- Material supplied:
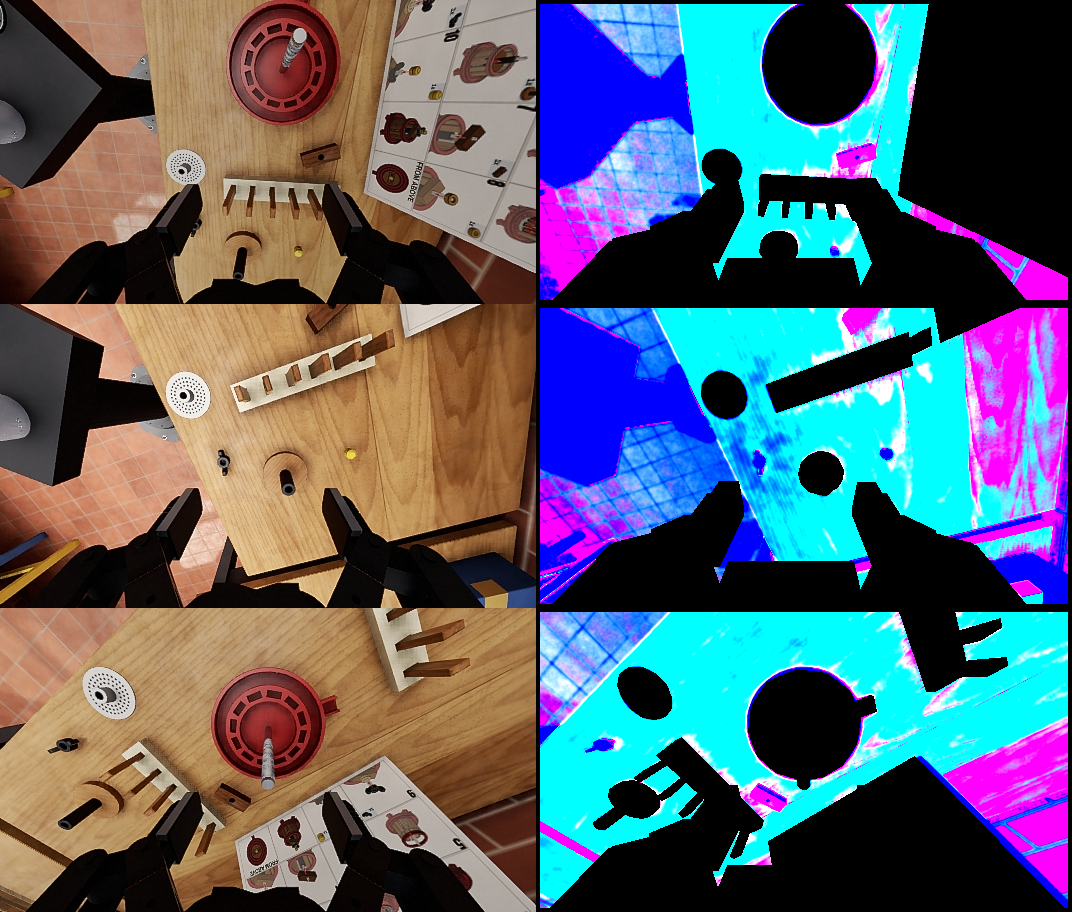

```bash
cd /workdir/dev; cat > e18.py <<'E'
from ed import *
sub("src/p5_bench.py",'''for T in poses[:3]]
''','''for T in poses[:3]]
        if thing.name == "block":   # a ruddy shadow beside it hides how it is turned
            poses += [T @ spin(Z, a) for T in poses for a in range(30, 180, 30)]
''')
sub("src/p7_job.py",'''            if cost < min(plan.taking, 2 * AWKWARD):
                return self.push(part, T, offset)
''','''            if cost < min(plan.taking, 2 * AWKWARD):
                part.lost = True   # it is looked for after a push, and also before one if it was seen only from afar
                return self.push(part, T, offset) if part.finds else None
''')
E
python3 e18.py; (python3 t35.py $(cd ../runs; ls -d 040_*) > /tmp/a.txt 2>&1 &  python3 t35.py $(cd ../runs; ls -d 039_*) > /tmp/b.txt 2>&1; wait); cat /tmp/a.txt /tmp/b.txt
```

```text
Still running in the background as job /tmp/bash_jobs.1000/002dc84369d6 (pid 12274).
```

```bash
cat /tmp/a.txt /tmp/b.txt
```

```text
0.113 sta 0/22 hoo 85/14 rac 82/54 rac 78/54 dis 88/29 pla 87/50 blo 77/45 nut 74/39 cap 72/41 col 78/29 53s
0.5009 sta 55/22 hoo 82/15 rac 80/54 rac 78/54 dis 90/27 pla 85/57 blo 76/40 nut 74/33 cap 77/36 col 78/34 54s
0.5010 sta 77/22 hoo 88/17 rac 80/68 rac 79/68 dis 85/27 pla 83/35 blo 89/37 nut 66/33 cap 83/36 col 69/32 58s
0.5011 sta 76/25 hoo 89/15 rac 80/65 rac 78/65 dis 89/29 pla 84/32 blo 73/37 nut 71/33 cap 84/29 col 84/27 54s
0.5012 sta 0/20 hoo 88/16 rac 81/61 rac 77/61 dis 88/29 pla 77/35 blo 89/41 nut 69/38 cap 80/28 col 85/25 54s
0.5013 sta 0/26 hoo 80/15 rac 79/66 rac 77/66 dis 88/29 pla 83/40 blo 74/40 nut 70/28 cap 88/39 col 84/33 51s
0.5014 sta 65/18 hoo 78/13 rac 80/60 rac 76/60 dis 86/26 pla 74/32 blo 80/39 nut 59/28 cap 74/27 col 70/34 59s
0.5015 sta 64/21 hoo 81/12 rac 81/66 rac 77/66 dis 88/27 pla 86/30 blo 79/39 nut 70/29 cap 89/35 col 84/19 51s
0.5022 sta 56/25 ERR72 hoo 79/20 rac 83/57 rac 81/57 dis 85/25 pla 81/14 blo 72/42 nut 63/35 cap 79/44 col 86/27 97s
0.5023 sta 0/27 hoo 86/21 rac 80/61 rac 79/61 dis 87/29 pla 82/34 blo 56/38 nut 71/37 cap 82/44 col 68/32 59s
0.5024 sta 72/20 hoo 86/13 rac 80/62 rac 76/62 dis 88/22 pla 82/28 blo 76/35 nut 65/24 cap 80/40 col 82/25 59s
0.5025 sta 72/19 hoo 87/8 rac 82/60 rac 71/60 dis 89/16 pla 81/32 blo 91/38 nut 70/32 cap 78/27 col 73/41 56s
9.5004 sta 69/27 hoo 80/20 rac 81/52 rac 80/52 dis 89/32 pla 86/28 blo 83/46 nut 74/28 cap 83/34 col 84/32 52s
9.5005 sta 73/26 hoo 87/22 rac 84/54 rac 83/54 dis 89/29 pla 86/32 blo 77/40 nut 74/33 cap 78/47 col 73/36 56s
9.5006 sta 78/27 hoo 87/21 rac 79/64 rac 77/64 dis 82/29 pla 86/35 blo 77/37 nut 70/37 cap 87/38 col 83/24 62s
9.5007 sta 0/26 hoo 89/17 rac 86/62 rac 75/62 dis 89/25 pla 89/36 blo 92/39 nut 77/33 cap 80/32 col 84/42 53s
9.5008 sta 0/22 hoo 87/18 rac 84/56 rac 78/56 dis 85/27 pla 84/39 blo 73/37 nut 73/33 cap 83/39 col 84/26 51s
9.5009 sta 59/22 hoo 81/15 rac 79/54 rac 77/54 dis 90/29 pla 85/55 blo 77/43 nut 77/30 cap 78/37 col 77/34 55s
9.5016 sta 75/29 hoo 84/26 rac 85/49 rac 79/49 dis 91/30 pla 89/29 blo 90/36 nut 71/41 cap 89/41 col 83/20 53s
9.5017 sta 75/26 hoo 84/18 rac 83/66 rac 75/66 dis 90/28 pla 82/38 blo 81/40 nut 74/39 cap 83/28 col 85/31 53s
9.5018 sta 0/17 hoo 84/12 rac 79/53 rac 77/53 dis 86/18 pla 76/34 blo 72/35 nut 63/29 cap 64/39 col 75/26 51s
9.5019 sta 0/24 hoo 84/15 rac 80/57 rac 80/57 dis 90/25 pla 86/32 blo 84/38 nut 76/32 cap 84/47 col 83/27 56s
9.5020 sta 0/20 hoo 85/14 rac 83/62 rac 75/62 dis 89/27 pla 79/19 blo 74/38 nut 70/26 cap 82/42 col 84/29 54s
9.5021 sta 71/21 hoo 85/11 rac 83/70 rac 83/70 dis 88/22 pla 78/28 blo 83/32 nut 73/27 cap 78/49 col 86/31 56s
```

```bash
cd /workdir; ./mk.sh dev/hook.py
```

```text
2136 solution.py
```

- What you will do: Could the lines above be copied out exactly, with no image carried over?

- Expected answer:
```bash
cd /workdir/dev; cat > e18.py <<'E'
from ed import *
sub("src/p5_bench.py",'''for T in poses[:3]]
''','''for T in poses[:3]]
        if thing.name == "block":   # a ruddy shadow beside it hides how it is turned
            poses += [T @ spin(Z, a) for T in poses for a in range(30, 180, 30)]
''')
sub("src/p7_job.py",'''            if cost < min(plan.taking, 2 * AWKWARD):
                return self.push(part, T, offset)
''','''            if cost < min(plan.taking, 2 * AWKWARD):
                part.lost = True   # it is looked for after a push, and also before one if it was seen only from afar
                return self.push(part, T, offset) if part.finds else None
''')
E
python3 e18.py; (python3 t35.py $(cd ../runs; ls -d 040_*) > /tmp/a.txt 2>&1 &  python3 t35.py $(cd ../runs; ls -d 039_*) > /tmp/b.txt 2>&1; wait); cat /tmp/a.txt /tmp/b.txt
```

```text
Still running in the background as job /tmp/bash_jobs.1000/002dc84369d6 (pid 12274).
```

```bash
cat /tmp/a.txt /tmp/b.txt
```

```text
0.113 sta 0/22 hoo 85/14 rac 82/54 rac 78/54 dis 88/29 pla 87/50 blo 77/45 nut 74/39 cap 72/41 col 78/29 53s
0.5009 sta 55/22 hoo 82/15 rac 80/54 rac 78/54 dis 90/27 pla 85/57 blo 76/40 nut 74/33 cap 77/36 col 78/34 54s
0.5010 sta 77/22 hoo 88/17 rac 80/68 rac 79/68 dis 85/27 pla 83/35 blo 89/37 nut 66/33 cap 83/36 col 69/32 58s
0.5011 sta 76/25 hoo 89/15 rac 80/65 rac 78/65 dis 89/29 pla 84/32 blo 73/37 nut 71/33 cap 84/29 col 84/27 54s
0.5012 sta 0/20 hoo 88/16 rac 81/61 rac 77/61 dis 88/29 pla 77/35 blo 89/41 nut 69/38 cap 80/28 col 85/25 54s
0.5013 sta 0/26 hoo 80/15 rac 79/66 rac 77/66 dis 88/29 pla 83/40 blo 74/40 nut 70/28 cap 88/39 col 84/33 51s
0.5014 sta 65/18 hoo 78/13 rac 80/60 rac 76/60 dis 86/26 pla 74/32 blo 80/39 nut 59/28 cap 74/27 col 70/34 59s
0.5015 sta 64/21 hoo 81/12 rac 81/66 rac 77/66 dis 88/27 pla 86/30 blo 79/39 nut 70/29 cap 89/35 col 84/19 51s
0.5022 sta 56/25 ERR72 hoo 79/20 rac 83/57 rac 81/57 dis 85/25 pla 81/14 blo 72/42 nut 63/35 cap 79/44 col 86/27 97s
0.5023 sta 0/27 hoo 86/21 rac 80/61 rac 79/61 dis 87/29 pla 82/34 blo 56/38 nut 71/37 cap 82/44 col 68/32 59s
0.5024 sta 72/20 hoo 86/13 rac 80/62 rac 76/62 dis 88/22 pla 82/28 blo 76/35 nut 65/24 cap 80/40 col 82/25 59s
0.5025 sta 72/19 hoo 87/8 rac 82/60 rac 71/60 dis 89/16 pla 81/32 blo 91/38 nut 70/32 cap 78/27 col 73/41 56s
9.5004 sta 69/27 hoo 80/20 rac 81/52 rac 80/52 dis 89/32 pla 86/28 blo 83/46 nut 74/28 cap 83/34 col 84/32 52s
9.5005 sta 73/26 hoo 87/22 rac 84/54 rac 83/54 dis 89/29 pla 86/32 blo 77/40 nut 74/33 cap 78/47 col 73/36 56s
9.5006 sta 78/27 hoo 87/21 rac 79/64 rac 77/64 dis 82/29 pla 86/35 blo 77/37 nut 70/37 cap 87/38 col 83/24 62s
9.5007 sta 0/26 hoo 89/17 rac 86/62 rac 75/62 dis 89/25 pla 89/36 blo 92/39 nut 77/33 cap 80/32 col 84/42 53s
9.5008 sta 0/22 hoo 87/18 rac 84/56 rac 78/56 dis 85/27 pla 84/39 blo 73/37 nut 73/33 cap 83/39 col 84/26 51s
9.5009 sta 59/22 hoo 81/15 rac 79/54 rac 77/54 dis 90/29 pla 85/55 blo 77/43 nut 77/30 cap 78/37 col 77/34 55s
9.5016 sta 75/29 hoo 84/26 rac 85/49 rac 79/49 dis 91/30 pla 89/29 blo 90/36 nut 71/41 cap 89/41 col 83/20 53s
9.5017 sta 75/26 hoo 84/18 rac 83/66 rac 75/66 dis 90/28 pla 82/38 blo 81/40 nut 74/39 cap 83/28 col 85/31 53s
9.5018 sta 0/17 hoo 84/12 rac 79/53 rac 77/53 dis 86/18 pla 76/34 blo 72/35 nut 63/29 cap 64/39 col 75/26 51s
9.5019 sta 0/24 hoo 84/15 rac 80/57 rac 80/57 dis 90/25 pla 86/32 blo 84/38 nut 76/32 cap 84/47 col 83/27 56s
9.5020 sta 0/20 hoo 85/14 rac 83/62 rac 75/62 dis 89/27 pla 79/19 blo 74/38 nut 70/26 cap 82/42 col 84/29 54s
9.5021 sta 71/21 hoo 85/11 rac 83/70 rac 83/70 dis 88/22 pla 78/28 blo 83/32 nut 73/27 cap 78/49 col 86/31 56s
```

```bash
cd /workdir; ./mk.sh dev/hook.py
```

```text
2136 solution.py
```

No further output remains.